Créé le 7 décembre 2003, Mort à Venise de John Neumeier fut enregistré à Baden Baden en 2004.
Le ballet est construit sur des musiques de Bach et de Wagner, dont deux des grands "tubes" de ce dernier à savoir le "Mild und Leise" ou Mort d'Isolde dans sa version pour piano et la grande Bacchanale de Tannhauser.
L'histoire a été librement inspirée de l'oeuvre de Thomas Mann et semble parfois bien compliquée. Von Aschenbach, Lloyd Riggins, devient un chorégraphe en vogue qui crèe un ballet sur Frédéric le Grand, interprété par Ivan Urban que l'on avait pu admiré à Paris dans le rôle de Diaghilev (Nijinski). Dans la première partie située dans un studio de danse, Neumeier utilise des musiques de Bach et une chorégraphie très néoclassique, certains passages semblent même des clins d'oeil à Balanchine et à son
Concerto Barocco .
La deuxième partie se situe à Venise, Bach cède parfois la place à Wagner pour les morceaux les plus intenses émotionnellement. Von Aschenbach rencontre le jeune Tadzio dont il tombe éperdument amoureux, mais celui-ci semble se jouer des sentiments du vieux chorégraphe qui cherche à se rajeunir pour lui plaire puis meurt à ses pieds. Neumeier a introduit deux personnages aux identités multiples et interprétés par les frères Bubenicek pour servir de transition aux différents tableaux, tour à tour Wanderer, Coiffeur, Guitariste...

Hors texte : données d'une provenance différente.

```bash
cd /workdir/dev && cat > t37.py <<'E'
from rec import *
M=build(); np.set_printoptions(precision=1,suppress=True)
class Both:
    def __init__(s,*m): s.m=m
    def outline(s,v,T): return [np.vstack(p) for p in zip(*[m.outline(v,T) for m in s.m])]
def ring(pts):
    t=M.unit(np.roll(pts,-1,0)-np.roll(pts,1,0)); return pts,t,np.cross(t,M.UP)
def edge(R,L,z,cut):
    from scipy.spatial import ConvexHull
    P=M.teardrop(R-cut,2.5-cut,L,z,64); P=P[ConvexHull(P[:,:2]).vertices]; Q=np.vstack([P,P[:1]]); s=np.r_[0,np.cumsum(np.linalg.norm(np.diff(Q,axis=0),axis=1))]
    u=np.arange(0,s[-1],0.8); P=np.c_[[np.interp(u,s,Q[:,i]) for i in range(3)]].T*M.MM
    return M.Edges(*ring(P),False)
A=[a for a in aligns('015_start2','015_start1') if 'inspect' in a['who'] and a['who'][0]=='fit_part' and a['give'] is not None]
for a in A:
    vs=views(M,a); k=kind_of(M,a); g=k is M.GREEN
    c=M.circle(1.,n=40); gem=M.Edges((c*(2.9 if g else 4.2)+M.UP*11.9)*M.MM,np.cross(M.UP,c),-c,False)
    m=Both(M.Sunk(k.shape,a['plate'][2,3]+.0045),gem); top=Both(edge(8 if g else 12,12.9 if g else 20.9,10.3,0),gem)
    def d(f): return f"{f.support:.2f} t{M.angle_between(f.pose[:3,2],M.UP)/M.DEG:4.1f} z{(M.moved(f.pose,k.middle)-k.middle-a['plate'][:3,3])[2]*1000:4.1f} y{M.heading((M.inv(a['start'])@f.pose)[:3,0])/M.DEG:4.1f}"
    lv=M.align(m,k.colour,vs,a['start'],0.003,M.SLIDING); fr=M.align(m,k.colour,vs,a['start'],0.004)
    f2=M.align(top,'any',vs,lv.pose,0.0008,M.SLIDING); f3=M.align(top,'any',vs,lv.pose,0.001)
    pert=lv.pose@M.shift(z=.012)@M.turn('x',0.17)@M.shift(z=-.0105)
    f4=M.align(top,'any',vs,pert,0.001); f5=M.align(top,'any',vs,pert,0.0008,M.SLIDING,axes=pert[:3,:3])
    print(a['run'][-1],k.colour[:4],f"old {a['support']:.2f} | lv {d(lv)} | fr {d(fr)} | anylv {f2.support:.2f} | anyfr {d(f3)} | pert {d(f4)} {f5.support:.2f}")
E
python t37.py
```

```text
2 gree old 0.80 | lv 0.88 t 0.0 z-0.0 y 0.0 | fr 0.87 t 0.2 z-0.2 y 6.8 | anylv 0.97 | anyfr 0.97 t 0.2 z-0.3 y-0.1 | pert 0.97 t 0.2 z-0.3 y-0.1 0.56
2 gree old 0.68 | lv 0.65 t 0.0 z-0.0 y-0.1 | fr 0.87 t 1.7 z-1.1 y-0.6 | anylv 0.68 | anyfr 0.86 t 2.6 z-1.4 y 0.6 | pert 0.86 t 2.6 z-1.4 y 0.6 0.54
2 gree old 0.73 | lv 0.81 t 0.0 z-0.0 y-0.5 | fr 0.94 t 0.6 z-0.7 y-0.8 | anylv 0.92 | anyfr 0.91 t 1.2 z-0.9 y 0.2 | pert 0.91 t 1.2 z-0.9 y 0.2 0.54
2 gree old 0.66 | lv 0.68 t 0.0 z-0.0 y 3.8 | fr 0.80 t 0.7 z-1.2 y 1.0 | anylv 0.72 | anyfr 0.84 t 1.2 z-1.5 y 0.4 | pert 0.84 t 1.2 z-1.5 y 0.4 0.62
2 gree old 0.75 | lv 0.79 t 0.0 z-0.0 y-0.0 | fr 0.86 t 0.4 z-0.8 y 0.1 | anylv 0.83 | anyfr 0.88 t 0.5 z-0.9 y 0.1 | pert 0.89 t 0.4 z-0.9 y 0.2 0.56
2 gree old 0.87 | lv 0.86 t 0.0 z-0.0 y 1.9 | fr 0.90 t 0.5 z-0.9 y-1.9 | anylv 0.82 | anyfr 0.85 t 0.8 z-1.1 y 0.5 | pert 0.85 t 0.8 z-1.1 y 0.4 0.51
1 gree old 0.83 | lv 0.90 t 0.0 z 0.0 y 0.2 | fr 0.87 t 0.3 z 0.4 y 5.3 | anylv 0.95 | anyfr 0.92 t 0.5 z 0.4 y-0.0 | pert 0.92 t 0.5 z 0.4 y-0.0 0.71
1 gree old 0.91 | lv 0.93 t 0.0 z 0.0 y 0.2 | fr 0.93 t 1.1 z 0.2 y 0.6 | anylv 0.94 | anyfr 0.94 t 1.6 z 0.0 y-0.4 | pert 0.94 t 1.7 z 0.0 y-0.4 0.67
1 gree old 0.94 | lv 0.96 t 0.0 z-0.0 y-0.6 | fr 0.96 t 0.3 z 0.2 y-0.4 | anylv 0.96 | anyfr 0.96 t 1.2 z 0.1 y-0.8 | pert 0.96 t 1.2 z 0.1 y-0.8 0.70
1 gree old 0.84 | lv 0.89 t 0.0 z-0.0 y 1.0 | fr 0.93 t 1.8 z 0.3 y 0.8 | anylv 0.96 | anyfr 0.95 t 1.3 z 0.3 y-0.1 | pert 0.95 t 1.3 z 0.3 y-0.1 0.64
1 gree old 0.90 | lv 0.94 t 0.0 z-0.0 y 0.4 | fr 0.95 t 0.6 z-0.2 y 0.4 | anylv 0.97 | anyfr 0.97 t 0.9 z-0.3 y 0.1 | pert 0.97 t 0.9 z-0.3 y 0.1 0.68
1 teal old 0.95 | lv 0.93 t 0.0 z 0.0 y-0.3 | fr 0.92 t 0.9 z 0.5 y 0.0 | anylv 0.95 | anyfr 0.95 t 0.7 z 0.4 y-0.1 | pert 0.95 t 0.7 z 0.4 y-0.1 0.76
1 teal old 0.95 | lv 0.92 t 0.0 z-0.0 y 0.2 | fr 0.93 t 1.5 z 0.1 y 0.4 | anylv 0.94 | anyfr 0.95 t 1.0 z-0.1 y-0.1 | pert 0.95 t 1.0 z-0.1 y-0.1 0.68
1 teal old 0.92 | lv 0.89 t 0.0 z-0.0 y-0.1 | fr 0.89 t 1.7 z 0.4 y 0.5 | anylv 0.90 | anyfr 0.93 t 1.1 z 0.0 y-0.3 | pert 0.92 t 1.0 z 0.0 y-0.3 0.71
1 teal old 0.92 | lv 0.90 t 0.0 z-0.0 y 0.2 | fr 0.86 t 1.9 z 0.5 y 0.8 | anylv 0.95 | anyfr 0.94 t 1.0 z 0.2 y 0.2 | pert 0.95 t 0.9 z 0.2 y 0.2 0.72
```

Si le style chorégraphique de Neumeier ne se renouvelle pas vraiment, on retrouve quelques passages évoquant notamment Sylvia, la puissance de l'interprétation fait de ce ballet une oeuvre magnifique. On retrouve le génie du chorégraphe dans les nombreux pas de deux et pas de trois qui émaillent le ballet, ainsi que dans les scènes de foule, notamment la danse des garçons sur la plage, la bacchanale, ou encore la fête accompagnée par une musique de Bach "modernisée" à la Loussier. Les deux duos entre Tazio et Von Aschenbach sont particulièrement intenses sans jamais tomber dans la vulgarité !
En premier lieu, il faut saluer le talent d'interprête hors pair de Lloyd Riggins qui campe un chorégraphe fier de lui, qui doute avant de devenir un amoureux pathétique et bouleversant, même à l'écran sa puissance émotionnelle transperce (Il avait été un extraordinaire Petrouchka dans Nijinsky lors de la tournée parisienne du Ballet de Hambourg). Edvin Revazov campe le personnage de Tadzio, ce grand jeune danseur ressemble beaucoup à l'acteur choisi par Visconti pour son film, jeune, fougueux, pervers, équivoque à souhait, il donne une réplique parfaite au vieil Aschenbach.
Que dire aussi des prestations des frères Bubenicek, extraordinaires d'intensité dans le pas de trois du Wanderer, ou dans ce duo de "folles" à Venise, ou encore dans ce pas de deux déjanté en guitaristes.
On notera aussi la présence d'Alexandre Riabko et de Silvia Azzoni qui sont les "concepts" du ballet créé par Aschenbach, le personnage troublant de Laura Cazzaniga tour à tout mère de Tadzio, d'Aschenbach ou son assistante. Toute la troupe de Hambourg est magnifique, notamment les danseurs qui sont tous meilleurs les uns que les autres. Les danseuses servent malheureusement plus de faire valoir et sont peu utilisées dans ce ballet.
Bref un grand coup de coeur pour Lloyd Riggins, émouvant, passionné, par contre un tout petit coup de griffe à la captation qui privilégie parfois trop les gros plans et ne montre pas tout ce qui se passe sur la scène.